In view of this, I consider that the Claimant would have been able to persuade the notional trial judge that some compensation for future care was appropriate. I discount the amount claimed to reflect (a) the smaller number of hours of care which I have assessed that the Claimant would have been able to establish at the time of the notional trial; (b) the hourly rate of £5.00 which would have been assessed at that notional trial; (c) the prospect, acknowledged by Dr Walton, that there might be yet further improvement in the Claimant’s ability to function.
I consider that £10,000 is a fair assessment of this head of loss.
7 Summary of conclusions as to the likely quantum award in the claim against the Trust
General damages (including interest to the notional trial) £11,568.26
Past losses to the date of the notional trial £66,169.75
Interest on past losses to the date of the notional trial £12,903.09
Future loss of income £197,852.00 Smith v Manchester award £15,000.00
Future care £10,000.00
__________
Total £313,493.10
8.Interest on likely quantum award in the claim against the Trust
The parties are agreed that I should calculate this at the rate of 6% from 19th January 2005.
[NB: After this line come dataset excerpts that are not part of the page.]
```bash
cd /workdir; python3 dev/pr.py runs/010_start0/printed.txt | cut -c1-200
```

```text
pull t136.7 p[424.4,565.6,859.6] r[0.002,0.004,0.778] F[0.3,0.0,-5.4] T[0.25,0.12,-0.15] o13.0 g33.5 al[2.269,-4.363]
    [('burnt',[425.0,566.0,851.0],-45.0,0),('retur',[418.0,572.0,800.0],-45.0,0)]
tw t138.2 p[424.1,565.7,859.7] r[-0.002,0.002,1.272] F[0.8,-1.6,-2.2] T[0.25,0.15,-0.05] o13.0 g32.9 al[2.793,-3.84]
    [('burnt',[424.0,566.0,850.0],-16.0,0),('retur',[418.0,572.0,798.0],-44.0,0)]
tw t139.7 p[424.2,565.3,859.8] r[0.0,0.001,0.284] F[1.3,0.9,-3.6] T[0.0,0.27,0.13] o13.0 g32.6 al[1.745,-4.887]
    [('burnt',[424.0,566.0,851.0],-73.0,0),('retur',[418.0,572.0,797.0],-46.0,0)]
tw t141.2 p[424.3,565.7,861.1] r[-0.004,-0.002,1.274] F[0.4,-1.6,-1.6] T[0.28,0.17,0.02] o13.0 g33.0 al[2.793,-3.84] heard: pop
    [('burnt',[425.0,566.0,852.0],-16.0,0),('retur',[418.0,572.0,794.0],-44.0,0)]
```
Interest from 19th January 2005 to 19th January 2009:
£313,493.10 x 6% x 4= £75,238.34
Daily interest from 19th January 2009 = £51.50
From 19th January 2009 – 30th March 2009
= £51.5 x 70= £3,605.00
Total £78,843.34
Overall conclusion
It follows that the total of principal plus interest amounts to £313,493.10 + £78,843.34 = £392,336.44.
I have assessed the Claimant’s prospects of success in the action against the Trust at 30%. Accordingly, the overall value of what he lost by the Defendants’ negligence was 30% of that figure i.e. = £117,700.93.
Subject to any submissions by counsel as to the terms of the order, judgment will be entered for the Claimant for that sum.